Deep|TSEM: SiPho Capacity Inflection Drives Multi-Fold Growth Cycle
Industry Context: The Optical Interconnect Revolution
AI data center compute clusters are currently scaling from thousands of GPUs to tens or even hundreds of thousands of nodes. At this magnitude, traditional copper interconnects are reaching severe physical limits; once transmission rates hit 800G and above, transmission reach shortens dramatically while power consumption escalates exponentially. To bypass these constraints, Silicon Photonics (SiPho) is becoming the essential backbone for AI Networking.
As of 4Q25, Tower Semiconductor’s Silicon Photonics business has emerged as the company’s primary growth engine. Revenue doubled from $106mn in 2024 to $228mn in 2025, achieving an annualized revenue run rate exceeding $360mn by the end of 2025. As the industry transitions from 400G/800G toward 1.6T, Tower has positioned itself as the lead supplier of 1.6T Silicon Photonics wafers. We believe Tower is currently the premier SiPho PIC (Photonic Integrated Circuit) foundry with a distinct competitive lead. Among major competitors, Malaysia’s Silterra lacks significant expansion capacity, while SiPho offerings from UMC, GlobalFoundries (via the AMF acquisition), and STM still trail Tower by a wide margin.
The following table compares interconnect technology parameters:
The TDP (Thermal Design Power) of AI server racks, such as the Nvidia GB200 series, has jumped from 700W in the Hopper generation to over 1,200W, necessitating the adoption of liquid cooling and more efficient optical interconnects. Within these environments, SiPho facilitates higher speeds while maintaining system scalability under strict thermodynamic limits.

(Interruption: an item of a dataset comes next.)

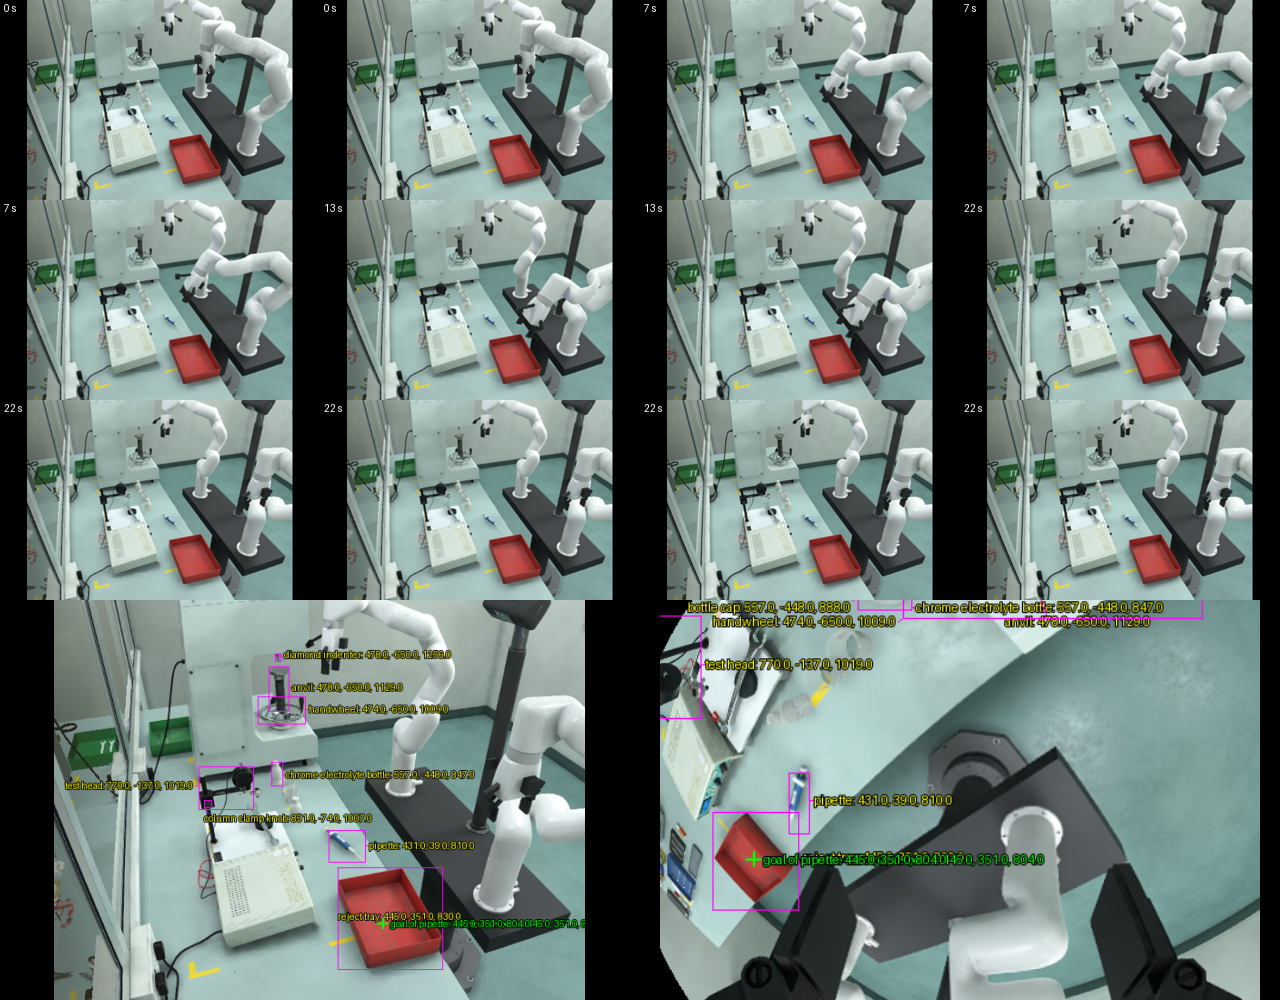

On February 5, NVIDIA and Tower Semiconductor established a strategic partnership focused on high-speed optical interconnects for AI data centers. Tower will leverage its SiPho process platform to manufacture 1.6T-class SiPho optical engines and modules for NVIDIA’s next-generation networking architecture, optimized for NVIDIA’s specific protocols. This collaboration aims to resolve bandwidth and energy efficiency bottlenecks during the Scale-out phase of massive GPU clusters.
Separately, we have highlighted the rapid progression of Optical Scale-Up, with volume production expected to commence in 2027. Delivering over 10x the optical bandwidth of traditional Scale-Out, Optical Scale-Up—whether implemented via pluggable modules, NPO, or CPO—will significantly drive demand for SiPho PICs.
Alibaba’s UPN512 (a 512-xPU optical scale-up super-node) validates the migration of optics from scale-out networking into the scale-up core domain, as LPO/NPO and other near-packaged solutions achieve system-level economics. Consequently, optics is evolving from a mere bandwidth expansion tool into a foundational infrastructure component for scale-up architectures.
For SiPho, this shift directly expands the long-term TAM. Scale-up environments demand higher port densities, extreme bandwidth, and stricter power budgets—requirements natively addressed by high-integration SiPho PICs and linear drive solutions. SiPho’s penetration is moving beyond “incremental replacement” to potentially becoming the default interconnect standard for next-generation AI super-nodes.
SiPho based 3.2T NPO module by Alibaba
Technology Deep Dive
Tower’s PH18 platform is the industry’s most mature 200mm Silicon Photonics foundry process, primarily centered at its Newport Beach, California fab. Through partnerships with EDA vendors like Cadence, Synopsys, and Luceda, Tower provides full PDK support to ensure first-pass success for customer designs. The platform also offers Multi-Project Wafer (MPW) services, which significantly lowers the barrier to entry for Silicon Photonics startups.
In late 2024, Tower officially introduced 300mm Silicon Photonics foundry services, optimized for 1.6T applications through several key improvements:
Waveguide Loss Optimization: Employs industry-leading low-loss silicon and silicon nitride processes essential for long-distance and multi-stage optical paths.
OSAT Compatibility: 300mm wafers are designed for automated routing with global OSAT platforms, which is critical for reducing costs in 1.6T modules involving wafer-level packaging and micro-bump connections.
Economies of Scale: A 300mm wafer provides over 2.25x the usable area of a 200mm wafer, offering necessary cost reduction as the transceiver market faces ASP pressure despite high demand.
A key technical differentiator for Tower is its 3D-IC heterogeneous integration technology derived from its BSI image sensor expertise. In CPO architectures, Electronic ICs (EIC) and Photonic ICs (PIC) must be tightly stacked. Using 300mm wafer bonding, Tower can stack different process nodes, such as high-frequency SiGe BiCMOS and SiPho, to minimize electrical paths and parasitic resistance, which is vital for maintaining 1.6T signal integrity.